What the Future Holds for the Issue of E-waste

The issue of planned obsolescence leading to toxic waste today seems to be in between the realizing the cost of progress and the gradual decline stage in regards to the attention issue cycle. However it is a unique environmental issue because the world is in a state where new technology is constantly coming out and people are becoming more and more dependent on technology. Because of this technological dependency and rapid advances in technology it difficult to predict where the issue of e-waste falls in the attention issue cycle because e-waste will be more prolific with new technology.

Keeping the stage e-waste is in mind, one must examine how the future of e-waste is reported. In order to eliminate the possibility of e-waste entering the post-problem stage soon, the media are reporting in a way that seems to recruit citizens and companies to take action and motivates this action through communicating the extreme risks if citizens don’t take action to fix it.
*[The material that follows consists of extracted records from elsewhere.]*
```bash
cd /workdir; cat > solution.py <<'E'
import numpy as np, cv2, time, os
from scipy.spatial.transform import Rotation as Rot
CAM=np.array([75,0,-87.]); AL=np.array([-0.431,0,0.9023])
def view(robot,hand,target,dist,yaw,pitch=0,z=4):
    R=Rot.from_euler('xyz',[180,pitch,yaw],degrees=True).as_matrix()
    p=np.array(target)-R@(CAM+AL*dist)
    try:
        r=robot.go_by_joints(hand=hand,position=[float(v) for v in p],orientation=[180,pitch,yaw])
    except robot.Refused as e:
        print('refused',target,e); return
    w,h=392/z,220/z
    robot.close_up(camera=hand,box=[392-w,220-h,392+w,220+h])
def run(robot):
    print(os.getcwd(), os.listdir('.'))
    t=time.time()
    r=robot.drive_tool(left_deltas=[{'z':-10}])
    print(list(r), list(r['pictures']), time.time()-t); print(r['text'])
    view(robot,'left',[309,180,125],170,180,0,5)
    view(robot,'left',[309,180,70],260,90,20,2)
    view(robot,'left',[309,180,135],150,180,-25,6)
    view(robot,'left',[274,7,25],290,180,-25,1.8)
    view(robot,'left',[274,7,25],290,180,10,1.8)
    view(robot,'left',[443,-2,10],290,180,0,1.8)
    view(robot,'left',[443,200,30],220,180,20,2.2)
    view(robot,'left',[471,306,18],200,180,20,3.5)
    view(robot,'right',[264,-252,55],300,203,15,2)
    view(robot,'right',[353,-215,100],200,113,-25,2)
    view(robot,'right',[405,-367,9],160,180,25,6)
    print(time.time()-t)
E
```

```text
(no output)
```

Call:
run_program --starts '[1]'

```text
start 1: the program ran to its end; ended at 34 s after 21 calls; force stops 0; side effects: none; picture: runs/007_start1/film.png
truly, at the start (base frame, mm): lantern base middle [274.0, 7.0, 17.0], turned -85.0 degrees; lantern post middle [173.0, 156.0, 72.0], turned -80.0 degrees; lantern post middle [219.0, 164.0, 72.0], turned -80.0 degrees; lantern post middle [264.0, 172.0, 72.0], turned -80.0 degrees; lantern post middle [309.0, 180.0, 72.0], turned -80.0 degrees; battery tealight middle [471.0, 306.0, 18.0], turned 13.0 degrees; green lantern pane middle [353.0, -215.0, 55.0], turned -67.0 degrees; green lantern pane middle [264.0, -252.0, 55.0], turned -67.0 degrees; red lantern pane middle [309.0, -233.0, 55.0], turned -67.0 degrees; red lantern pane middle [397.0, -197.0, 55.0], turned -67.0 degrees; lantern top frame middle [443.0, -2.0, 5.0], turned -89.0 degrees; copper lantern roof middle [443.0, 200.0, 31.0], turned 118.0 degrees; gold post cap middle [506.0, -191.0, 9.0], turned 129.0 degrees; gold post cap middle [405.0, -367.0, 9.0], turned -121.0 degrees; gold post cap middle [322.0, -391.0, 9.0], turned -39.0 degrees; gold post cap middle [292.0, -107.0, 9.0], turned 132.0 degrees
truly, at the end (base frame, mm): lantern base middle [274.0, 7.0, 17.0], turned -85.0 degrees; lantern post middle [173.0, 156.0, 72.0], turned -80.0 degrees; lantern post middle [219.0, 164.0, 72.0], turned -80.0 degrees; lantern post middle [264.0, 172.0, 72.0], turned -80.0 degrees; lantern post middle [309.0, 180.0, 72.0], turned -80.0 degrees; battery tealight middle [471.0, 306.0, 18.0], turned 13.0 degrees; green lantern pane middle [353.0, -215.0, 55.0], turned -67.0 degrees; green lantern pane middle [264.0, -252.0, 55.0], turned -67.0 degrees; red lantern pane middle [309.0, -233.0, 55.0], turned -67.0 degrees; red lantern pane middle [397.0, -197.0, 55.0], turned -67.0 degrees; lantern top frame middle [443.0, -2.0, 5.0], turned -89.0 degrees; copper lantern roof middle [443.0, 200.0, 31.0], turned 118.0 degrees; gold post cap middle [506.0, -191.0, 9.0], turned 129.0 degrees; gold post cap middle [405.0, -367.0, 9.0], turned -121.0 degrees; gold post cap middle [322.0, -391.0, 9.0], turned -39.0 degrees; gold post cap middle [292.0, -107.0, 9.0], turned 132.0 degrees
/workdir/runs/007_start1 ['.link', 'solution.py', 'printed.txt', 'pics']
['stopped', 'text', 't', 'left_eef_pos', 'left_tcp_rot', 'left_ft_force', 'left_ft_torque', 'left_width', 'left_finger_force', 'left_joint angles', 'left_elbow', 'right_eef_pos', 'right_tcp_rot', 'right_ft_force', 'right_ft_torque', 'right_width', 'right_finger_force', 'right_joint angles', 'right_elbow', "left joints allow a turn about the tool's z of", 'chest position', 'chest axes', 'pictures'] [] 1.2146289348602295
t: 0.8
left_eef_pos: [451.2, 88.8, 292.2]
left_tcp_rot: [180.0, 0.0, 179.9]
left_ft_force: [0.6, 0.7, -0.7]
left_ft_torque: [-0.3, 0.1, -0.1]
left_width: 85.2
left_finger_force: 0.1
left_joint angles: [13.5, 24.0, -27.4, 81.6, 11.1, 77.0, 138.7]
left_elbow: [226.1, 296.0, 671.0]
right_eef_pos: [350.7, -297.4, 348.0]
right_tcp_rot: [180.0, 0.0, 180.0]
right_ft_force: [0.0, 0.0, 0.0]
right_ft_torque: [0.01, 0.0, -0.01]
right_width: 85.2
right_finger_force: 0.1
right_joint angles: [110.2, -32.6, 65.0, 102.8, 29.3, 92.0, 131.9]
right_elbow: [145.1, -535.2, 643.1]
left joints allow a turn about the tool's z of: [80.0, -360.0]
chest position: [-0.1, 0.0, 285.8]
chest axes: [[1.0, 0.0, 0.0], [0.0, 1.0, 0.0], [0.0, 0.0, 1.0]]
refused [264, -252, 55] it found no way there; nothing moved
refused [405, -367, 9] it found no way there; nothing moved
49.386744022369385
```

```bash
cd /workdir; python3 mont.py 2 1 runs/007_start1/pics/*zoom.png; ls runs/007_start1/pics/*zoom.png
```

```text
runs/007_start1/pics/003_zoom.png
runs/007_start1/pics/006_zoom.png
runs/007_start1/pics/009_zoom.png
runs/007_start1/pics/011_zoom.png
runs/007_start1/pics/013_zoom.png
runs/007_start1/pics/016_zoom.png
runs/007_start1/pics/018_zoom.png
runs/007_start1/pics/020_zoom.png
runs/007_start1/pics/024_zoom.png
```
Although it is an older article, the Environmental Update report on Electronic Waste: A new Challenge For A New Millennium tells readers that even if they won’t directly see the effects of e-waste, the next generation will. Meaning that their children and grandchildren will be ”buried under mountains of discarded computers, computer monitors, and televisions.” This quote implies that if humans don’t want to put their loved ones at major risk in the future, then the e-waste issue needs to be addressed and fixed now, tapping into peoples emotions in hope of bringing about change.

The actual harmful effects in the future, however, seem to be a bit complex in the eyes of the media, because it is always hard to predict what will happen. If it’s too difficult to predict then perhaps it shouldn’t be predicted. As we have seen in other environmental issues, like global warming, conflicting information is likely to cause confusion among citizens and have an end result of the post-problem stage.

The Bizcovering article Electronic Waste and Its Effects ends saying, “If we don’t stop it, our world will be in danger and we will run out of mineral reserves.” This the only main harm of e-waste that this article mentions, perhaps because it is from a business journal and this is what readers of this website are interested in. However, it’s human nature to be concerned about self and one’s own health so by this article not reporting on the effects e-waste has on human’s health, a reader may be skewed to believe that e-waste will only affect the mineral reserves and therefore not care as much about the topic.

The Future Directions article on the website e-waste, however, covers multiple areas of concern if e-waste continues. It also explains in more detail how and what about e-waste causes environmental problems rather then just stating that it will. The article describes that the toxins in e-waste affect both humans and the environment, and explains what it is exactly that is in e-waste that is harmful.

The article further makes the profound statement that recycling may not be the answer. This statement arises many questions since in all of the previous articles examined, implementing a recycling program seemed to be the main answer to decreasing e-waste in the future. A message like this most likely leaves consumers, the government, and manufacturers in a state of confusion as to what the right approach is for overcoming e-waste.

It would be helpful for readers of this article if the author expanded on this idea rather than ending the article on this note. This shows either a lack of information on the topic, or perhaps that it was more of an opinion of the author due to their lack of support to back up the statement made.

Researching the future of e-waste has posed to be quite difficult, most likely because it is hard to predict the future of any environmental issue. However, the article from Pr-inside.com titled Global E-waste Crisis is Worsening, but the Tide Will Turn in 2015, Says Pike Research has seemed to be the most informative on clearly estimating what the future of e-waste will look like based on research.

Although a reader should be aware that any type of research with a prediction as its conclusion will most likely not be 100% accurate, it is a start to tackling e-waste’s future issues. The research conducted showed that “…the e-waste crisis will worsen over the next several years until 2015, when volume will peak at 73 million metric tons.  However, the firm forecasts that global volumes will decline in 2016 and beyond, as a number of key e-waste initiatives begin to turn the tide.”

That statement gives people a sense of hope even though things will have to get worse until they get better. Such a bold prediction also poses as a problem however.   This optimism that global volumes will decline in 2016 may lead readers to think that they do not need to change their ways if it will just get better seemingly on its own.

The article addresses this potential issue of people not needing to change by saying that the, “Key weapons in the war against e-waste include government regulation, electronics industry initiatives, and consumer awareness.” Making readers realize that actual action needs to take place if we want the prediction of a decline in 2016 to actually become a reality. It later discusses that that it is easy for consumers to neglect the issue due to holes in the electronic recycling supply chain, and by making consumers realize this the idea of a necessity for action and awareness becomes much clearer to readers who may believe it is not their responsibility to fix the issue.

Addressing a prediction of the future and how to achieve it makes it easier for people to take action better than an article that makes simple statements about how e-waste will harm the world and fails to give a timeline of what the future holds.

The future of e-waste is up for debate. However, when the media creates a visual timeline, presents actions that need to occur, and reveals what e-waste actually harms, readers are able to understand the issue more deeply and think about starting to make changes now so that the future can look brighter then predicted. The end result of doing this will hopefully keep the issue of e-waste in the current attention issue stage rather than allowing it to fall in to the post-problem stage.